2. Die Wiener Jahre: 1891–1895

Twardowskis Hauptpublikation in der Wiener Zeit ist neben seiner Dissertation Idea and Perception (1891) seine Habilitationsschrift On the Content and Object of Presentations (1894), Twardowskis einflussreichstes Werk. Laut JN Findlay ist Content and Object „zweifellos eine der interessantesten Abhandlungen in der gesamten Bandbreite der modernen Philosophie; es ist klar, konzentriert und erstaunlich reich an Ideen “(1963, 8).

2.1 Über Inhalt und Gegenstand von Präsentationen (1894): Kontext, Einfluss und historischer Hintergrund

In Inhalt und Objekt teilt Twardowski eine Reihe grundlegender Thesen von Brentano. Fünf davon sind hier besonders relevant. Nach der ersten und wichtigsten These ist Intentionalität das wesentliche Merkmal mentaler Phänomene und was sie von physischen Phänomenen abgrenzt. Wir können es wie folgt zusammenfassen:

Brentanos These:

Jedes mentale Phänomen hat ein Objekt, auf das es gerichtet ist.

Mentale Phänomene, auch mentale Handlungen genannt, fallen in drei getrennte Klassen (zweite These): Präsentationen (Vorstellungen), Urteile und Phänomene von Liebe und Hass. Im mentalen Akt der Präsentation wird ein Objekt präsentiert; in einem Urteil beurteilt; in Liebe und Hass, geliebt oder gehasst. [3]Als nächstes (dritte These) sind mentale Phänomene entweder Präsentationen oder basieren auf Präsentationen. Wir müssen ein Objekt präsentieren, um es zu beurteilen oder zu schätzen (obwohl wir ein Objekt, das wir möglicherweise gerade präsentieren, nicht beurteilen oder schätzen müssen). Wichtig ist jedoch (vierte These), dass ein Urteil keine Kombination von Präsentationen ist, sondern eine mentale Handlung sui generis, die das durch die Präsentation auf ihrer Grundlage gegebene Objekt akzeptiert oder ablehnt (siehe Brentanos Urteilstheorie). In Übereinstimmung mit dieser Idee können alle Urteile (fünfte These) treffend in der existenziellen Form "A ist" (positives Urteil) oder "A ist nicht" (negatives Urteil) ausgedrückt werden (alternativ "A existiert" oder "A existiert nicht") existieren'). In beiden Fällen hat das Urteil ein sogenanntes "immanentes" Objekt, das durch die Darstellung gegeben ist und einfach A ist.

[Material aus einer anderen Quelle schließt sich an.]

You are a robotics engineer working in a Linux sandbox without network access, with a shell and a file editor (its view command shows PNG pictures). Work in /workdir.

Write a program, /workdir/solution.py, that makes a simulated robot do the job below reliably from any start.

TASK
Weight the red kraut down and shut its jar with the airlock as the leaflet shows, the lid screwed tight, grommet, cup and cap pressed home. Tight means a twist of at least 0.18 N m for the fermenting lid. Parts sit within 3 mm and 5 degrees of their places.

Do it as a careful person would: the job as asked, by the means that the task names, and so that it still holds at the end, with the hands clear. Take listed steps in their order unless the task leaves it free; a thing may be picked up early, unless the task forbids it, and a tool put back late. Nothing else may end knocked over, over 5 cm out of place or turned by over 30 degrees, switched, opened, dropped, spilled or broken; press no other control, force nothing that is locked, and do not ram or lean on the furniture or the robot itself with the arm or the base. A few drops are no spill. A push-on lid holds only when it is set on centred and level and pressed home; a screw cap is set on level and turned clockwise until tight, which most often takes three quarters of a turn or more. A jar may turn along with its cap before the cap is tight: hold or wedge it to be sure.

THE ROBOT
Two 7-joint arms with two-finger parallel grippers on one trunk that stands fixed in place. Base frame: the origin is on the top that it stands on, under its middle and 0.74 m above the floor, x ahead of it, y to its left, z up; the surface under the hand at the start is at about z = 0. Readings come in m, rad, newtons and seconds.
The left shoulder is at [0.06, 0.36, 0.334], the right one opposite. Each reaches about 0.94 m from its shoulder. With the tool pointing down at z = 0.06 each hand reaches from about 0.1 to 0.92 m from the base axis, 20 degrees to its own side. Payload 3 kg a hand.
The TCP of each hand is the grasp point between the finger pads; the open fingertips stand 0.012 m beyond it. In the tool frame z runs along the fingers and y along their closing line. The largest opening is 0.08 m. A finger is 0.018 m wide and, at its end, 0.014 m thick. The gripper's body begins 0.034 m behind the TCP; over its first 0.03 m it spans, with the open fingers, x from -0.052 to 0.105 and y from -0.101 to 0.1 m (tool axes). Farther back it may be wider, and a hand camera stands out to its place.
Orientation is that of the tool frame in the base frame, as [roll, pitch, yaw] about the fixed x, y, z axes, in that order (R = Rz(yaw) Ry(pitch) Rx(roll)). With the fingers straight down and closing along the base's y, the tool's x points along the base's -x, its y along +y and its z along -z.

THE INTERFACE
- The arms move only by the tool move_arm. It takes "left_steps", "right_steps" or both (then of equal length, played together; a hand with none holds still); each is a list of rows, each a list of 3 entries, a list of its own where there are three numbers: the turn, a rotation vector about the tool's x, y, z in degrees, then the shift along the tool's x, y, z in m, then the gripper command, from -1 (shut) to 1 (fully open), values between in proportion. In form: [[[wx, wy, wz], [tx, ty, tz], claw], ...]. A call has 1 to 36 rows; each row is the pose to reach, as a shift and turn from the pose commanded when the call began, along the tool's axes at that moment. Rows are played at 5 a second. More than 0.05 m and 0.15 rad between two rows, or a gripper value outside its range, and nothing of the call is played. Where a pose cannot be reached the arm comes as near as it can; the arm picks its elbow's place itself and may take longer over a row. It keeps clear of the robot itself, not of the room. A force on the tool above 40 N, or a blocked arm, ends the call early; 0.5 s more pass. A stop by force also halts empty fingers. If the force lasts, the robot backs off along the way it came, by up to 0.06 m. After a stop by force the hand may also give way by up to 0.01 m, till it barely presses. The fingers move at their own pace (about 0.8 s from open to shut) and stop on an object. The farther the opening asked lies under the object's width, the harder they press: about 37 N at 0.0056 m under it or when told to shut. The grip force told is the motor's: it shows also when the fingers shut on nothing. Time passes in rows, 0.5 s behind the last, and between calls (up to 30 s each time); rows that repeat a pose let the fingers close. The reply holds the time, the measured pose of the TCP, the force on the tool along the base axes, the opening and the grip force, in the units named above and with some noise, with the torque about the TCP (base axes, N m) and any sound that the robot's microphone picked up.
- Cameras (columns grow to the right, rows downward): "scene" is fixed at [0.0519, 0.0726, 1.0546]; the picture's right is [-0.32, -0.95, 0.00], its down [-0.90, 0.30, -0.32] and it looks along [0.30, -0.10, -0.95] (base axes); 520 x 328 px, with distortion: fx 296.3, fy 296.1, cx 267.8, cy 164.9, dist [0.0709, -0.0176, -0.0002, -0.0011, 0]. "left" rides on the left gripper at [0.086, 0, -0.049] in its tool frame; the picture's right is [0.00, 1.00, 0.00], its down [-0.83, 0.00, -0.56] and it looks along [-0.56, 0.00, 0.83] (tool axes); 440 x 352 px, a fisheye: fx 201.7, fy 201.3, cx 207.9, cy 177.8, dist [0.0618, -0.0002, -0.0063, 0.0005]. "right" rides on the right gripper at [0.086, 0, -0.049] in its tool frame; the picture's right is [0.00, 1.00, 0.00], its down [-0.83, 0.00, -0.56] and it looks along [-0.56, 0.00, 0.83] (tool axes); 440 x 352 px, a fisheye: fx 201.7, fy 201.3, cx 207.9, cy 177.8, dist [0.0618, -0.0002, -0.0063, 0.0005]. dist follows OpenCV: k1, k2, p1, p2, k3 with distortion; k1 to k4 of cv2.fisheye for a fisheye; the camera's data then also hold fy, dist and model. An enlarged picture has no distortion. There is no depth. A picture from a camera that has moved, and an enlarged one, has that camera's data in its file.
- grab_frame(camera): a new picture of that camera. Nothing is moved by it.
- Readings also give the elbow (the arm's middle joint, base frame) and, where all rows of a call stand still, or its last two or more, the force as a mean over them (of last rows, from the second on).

Sowohl der Begriff eines Objekts, das in einem mentalen Akt "immanent" ist, als auch allgemein der Begriff "Objekt" in Brentanos These haben einen mehrdeutigen Charakter. Sind die Objekte geistiger Handlungen vollständig in uns oder nicht? Richtig zu beurteilen, dass der Äther nicht existiert, bedeutet in Brentan-Begriffen, den Äther abzulehnen, der dem eigenen Bewusstsein durch eine Präsentation gegeben wird. Aber wenn der Äther ein Objekt ist, das mir immanent ist, ganz in meinem Bewusstsein, was bedeutet es dann, dass ich es ablehne? Ist es eine mentale Einheit in meinem Bewusstsein, die ich ablehne? Aber wie könnte das möglicherweise richtig sein? In diesem Fall habe ich mit Sicherheit etwas im Kopf und dass etwas existiert. Es kann also nicht richtig sein, dass ich es ablehne - denn wenn dies der Äther ist, den ich ablehne, kann das Urteil, dass der Äther nicht existiert, nicht wahr sein. Der Äther sollte eine physische raumfüllende Substanz außerhalb meines Bewusstseins sein: das lehne ich ab. Aber wenn ich das ablehne, muss etwas da sein, damit ich bestätigen kann, dass es nicht da ist. Das ist sehr rätselhaft. Grundsätzlich war Brentanos Urteilstheorie ab 1889 ständigen Einwänden von Philosophen wie Sigwart und Windelband ausgesetzt. Brentano beteiligte sich an der Debatte zu seiner Verteidigung, ebenso wie seine Schüler Marty und Hillebrand. In diesem Zusammenhang wurde Twardowskis Habilitationsschrift konzipiert. Twardowski sah, dass Begriffe wie "Objekt einer Präsentation" und "immanentes Objekt" nicht eindeutig waren, da in Brentanos Schriften das Objekt einer Präsentation mit dem Inhalt einer Präsentation identifiziert wurde (Twardowski 1926, 10). In Inhalt und Objekt machte sich Twardowski daran, die Beziehung zwischen beiden genau zu klären, mit weitreichenden Auswirkungen auf Brentanos ursprüngliche Position.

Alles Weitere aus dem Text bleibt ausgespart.